潤翔妄想です。

BLです。裏はありません。

それでもいいよという方、ご理解のある方のみどうぞ。



S    said



長い長い生放送が終わって、楽屋に向かうまでの間、あちらこちらから声をかけられる。

興奮冷めやらぬとはこのことか。

そんな事を思いながら、返事や挨拶を返す。

でも。


早く…


楽屋で一息つくも、すぐに後輩たちが挨拶にやってきた。みんなキラキラしていて、昔の自分を見ているようだ。後輩たちがひとしきり大騒ぎして去って行き、一瞬の静けさが訪れる。

スマホを確認する。


早く…


総合司会としてまだまだやらなきゃいけないことがある。マネージャー君とともに各方面へ挨拶にまわる。
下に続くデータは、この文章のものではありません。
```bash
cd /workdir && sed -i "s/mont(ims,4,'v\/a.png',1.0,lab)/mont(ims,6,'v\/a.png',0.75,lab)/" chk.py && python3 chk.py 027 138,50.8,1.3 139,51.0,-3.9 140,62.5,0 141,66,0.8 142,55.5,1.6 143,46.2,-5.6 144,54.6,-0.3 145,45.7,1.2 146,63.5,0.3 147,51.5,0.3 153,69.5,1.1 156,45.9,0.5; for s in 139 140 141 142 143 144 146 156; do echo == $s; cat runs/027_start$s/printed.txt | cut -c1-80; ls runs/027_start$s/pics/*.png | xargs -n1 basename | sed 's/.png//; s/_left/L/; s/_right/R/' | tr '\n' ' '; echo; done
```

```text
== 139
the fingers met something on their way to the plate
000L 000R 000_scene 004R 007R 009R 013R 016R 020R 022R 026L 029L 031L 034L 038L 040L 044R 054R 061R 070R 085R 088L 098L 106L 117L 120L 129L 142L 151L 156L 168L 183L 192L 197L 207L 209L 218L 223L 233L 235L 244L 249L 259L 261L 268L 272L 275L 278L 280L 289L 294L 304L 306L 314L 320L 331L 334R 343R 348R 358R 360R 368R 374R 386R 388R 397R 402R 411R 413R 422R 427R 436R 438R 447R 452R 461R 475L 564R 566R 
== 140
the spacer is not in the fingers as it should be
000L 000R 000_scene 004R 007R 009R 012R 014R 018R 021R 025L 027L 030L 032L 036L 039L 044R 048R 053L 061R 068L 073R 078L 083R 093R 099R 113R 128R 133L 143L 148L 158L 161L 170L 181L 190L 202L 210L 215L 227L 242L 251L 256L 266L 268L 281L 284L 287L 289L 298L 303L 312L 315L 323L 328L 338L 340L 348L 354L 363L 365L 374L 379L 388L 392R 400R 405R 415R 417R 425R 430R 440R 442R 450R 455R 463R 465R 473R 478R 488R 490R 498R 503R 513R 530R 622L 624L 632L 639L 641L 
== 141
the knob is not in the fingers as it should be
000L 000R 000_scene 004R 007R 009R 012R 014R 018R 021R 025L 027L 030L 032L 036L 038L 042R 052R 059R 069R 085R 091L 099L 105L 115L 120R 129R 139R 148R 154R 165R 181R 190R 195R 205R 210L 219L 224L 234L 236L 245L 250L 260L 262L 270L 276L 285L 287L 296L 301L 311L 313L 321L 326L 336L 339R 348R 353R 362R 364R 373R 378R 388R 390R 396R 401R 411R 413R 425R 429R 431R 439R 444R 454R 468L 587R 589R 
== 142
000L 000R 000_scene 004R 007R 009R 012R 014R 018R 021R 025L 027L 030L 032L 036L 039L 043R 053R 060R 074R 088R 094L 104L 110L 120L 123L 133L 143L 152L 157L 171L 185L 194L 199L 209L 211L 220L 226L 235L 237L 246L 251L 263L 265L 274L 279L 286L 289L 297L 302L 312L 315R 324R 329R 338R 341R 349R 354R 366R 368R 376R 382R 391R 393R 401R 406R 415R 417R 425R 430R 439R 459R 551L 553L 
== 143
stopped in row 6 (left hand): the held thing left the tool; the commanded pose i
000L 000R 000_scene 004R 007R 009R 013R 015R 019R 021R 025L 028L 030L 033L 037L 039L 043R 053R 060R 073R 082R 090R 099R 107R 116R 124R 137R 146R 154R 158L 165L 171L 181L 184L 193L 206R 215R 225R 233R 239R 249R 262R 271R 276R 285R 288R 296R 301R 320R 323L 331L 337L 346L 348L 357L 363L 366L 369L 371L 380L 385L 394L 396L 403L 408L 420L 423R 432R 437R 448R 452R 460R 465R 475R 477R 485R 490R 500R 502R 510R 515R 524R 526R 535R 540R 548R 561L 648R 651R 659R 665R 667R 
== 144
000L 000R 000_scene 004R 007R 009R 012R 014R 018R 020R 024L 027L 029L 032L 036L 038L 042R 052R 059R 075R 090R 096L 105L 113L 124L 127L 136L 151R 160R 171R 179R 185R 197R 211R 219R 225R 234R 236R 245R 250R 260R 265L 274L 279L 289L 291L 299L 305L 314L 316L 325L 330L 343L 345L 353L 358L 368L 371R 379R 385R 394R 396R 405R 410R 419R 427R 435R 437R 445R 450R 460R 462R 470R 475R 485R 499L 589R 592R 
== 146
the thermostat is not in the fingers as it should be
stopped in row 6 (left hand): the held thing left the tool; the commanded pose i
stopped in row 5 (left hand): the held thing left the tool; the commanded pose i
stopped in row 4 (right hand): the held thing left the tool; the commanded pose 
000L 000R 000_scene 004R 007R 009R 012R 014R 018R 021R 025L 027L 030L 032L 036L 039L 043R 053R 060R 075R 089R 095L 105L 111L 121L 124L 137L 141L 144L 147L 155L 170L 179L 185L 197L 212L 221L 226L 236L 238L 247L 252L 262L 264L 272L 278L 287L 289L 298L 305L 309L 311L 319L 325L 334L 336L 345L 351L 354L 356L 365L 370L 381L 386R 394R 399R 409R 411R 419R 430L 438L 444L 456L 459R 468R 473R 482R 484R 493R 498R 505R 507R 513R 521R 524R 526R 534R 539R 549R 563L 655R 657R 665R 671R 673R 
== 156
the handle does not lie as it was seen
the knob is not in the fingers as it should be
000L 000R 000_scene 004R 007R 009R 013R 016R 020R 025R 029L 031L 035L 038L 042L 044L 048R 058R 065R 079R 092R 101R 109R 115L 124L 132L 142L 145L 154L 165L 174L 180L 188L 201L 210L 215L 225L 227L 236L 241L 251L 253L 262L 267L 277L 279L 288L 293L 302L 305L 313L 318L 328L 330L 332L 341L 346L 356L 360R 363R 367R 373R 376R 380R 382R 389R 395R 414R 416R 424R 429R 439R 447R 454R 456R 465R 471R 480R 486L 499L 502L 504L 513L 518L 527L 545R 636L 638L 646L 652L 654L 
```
気ばかり焦るが、ここは抜かり無く行わなくては。

でも。


早く…


「お疲れ様でした。これで終わりです。」

マネージャー君の言葉にふぅーっと息をついた。

「準備できたら呼んでください。車、用意しておきます。」

そう言ってマネージャー君は楽屋を出ていった。


早く…


急いで準備し、マネージャー君の用意した車で、向かうところはひとつ。

焦る自分に若干、苦笑しながらインターフォンを押し、いつもとは変わらないエレベーターの早さにイラつきながらやっとの思いで目指すドアの前に立つ。


早…!!


見ていたかのように、ちょうど開くドア。

そこには会いたくて会いたくて仕方なかった彼。


「おかえり、翔さん」

「ただいま、潤!」


ドアが閉まると共に、俺は潤に飛びついた。


「ふふっ、翔さん、お疲れ様。」

潤は俺を抱きしめ、労いの言葉をかけてくれる。たくさんの人から、色々な人から同じ言葉をかけられたけど、一番聞きたかった人からの言葉。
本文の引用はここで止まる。